運転席周りでは助手席がマニュアル調整式となり、シートヒーターの設定がなく、シート地がファブリック&部分レザーのコンビネーションになるのがT5 Inscription以上のグレードとの違いで、逆に言えばそれ以外は上級グレードとほぼ変わらない。もっと言えば、T5 Inscriptionのレザーシートよりファブリックシートのほうがかけ心地がソフトで、体重が軽くても適度に沈み込むホールド感、快適感で上回る印象だ。体重64kgのボクも、迷わず張りの固いレザーシートより、明るく洗練された、スウェディッシュデザインの粋が際立つ、ブロンドカラーのファブリックのテキスタイルコンビネーションシートを選択するだろう。

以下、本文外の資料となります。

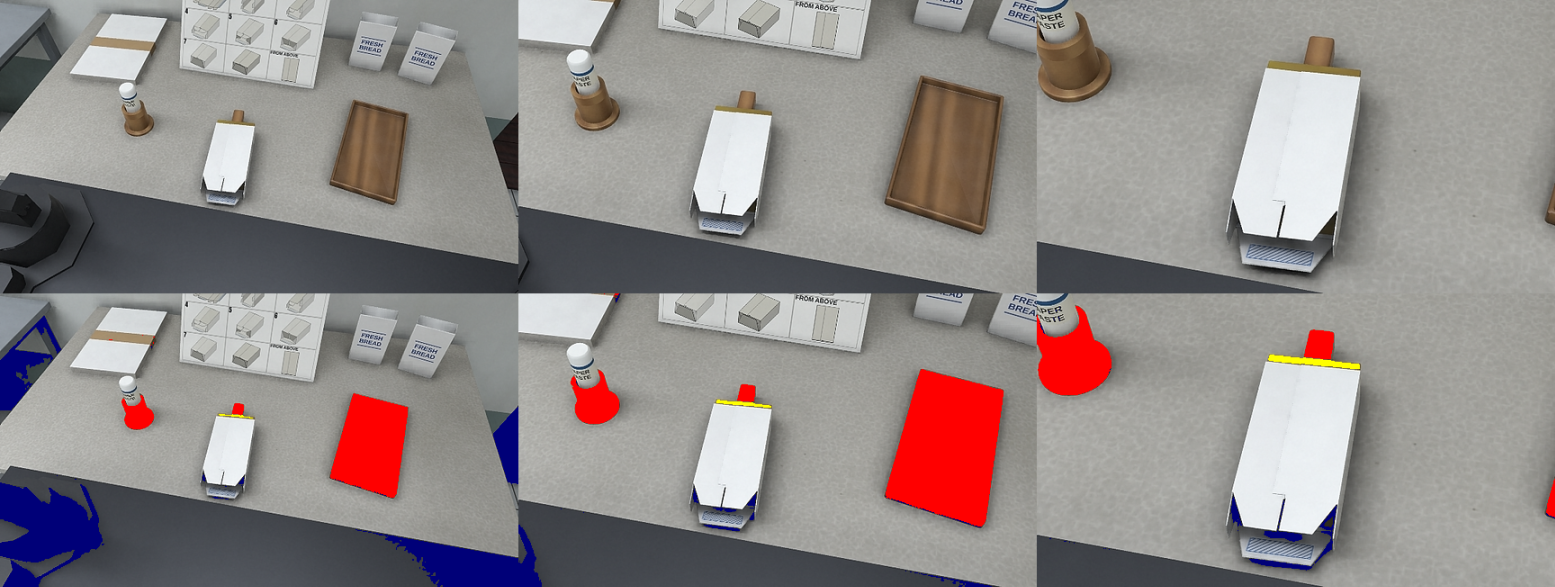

T5 InscriptionとT4 Momentumの走行性能の違いは主にDRIVE-Eと呼ばれる、ボルボ最新の2Lガソリンターボエンジンによるものだ。T5は252ps、35.7kg-m。T4は190ps、30.6kg-mとなる(ミッションはどちらも8AT)が、加速性能というよりエンジンフィールの違いに見るべき点がある。
T5とT4では、エンジンのスムーズさ、振動のなさ、静かさが大きく異なる
試乗したT4 Momentum FFの走りは、車重がAWDに対してちょうどボクの体重ぐらいの60kg軽いこともあり、より軽快。言い方を変えればT5 AWDのほうが車重分、クラスを超えたしっとり重厚感ある(つまりXC60に乗っているような錯覚を覚えるほど)乗り心地を示してくれるというわけだ。
動力性能はT4でもドライブモード・セッティングがデフォルトのコンフォートであればまったく問題なし。ファミリーユースのコンパクトSUVとして必要十分以上の加速力を発揮する。T5との差がつくのは、延々と続く登坂路、ドライブモード・セッティングをエコモードにしたときにでも余裕があるかないか・・・ぐらいのものだ。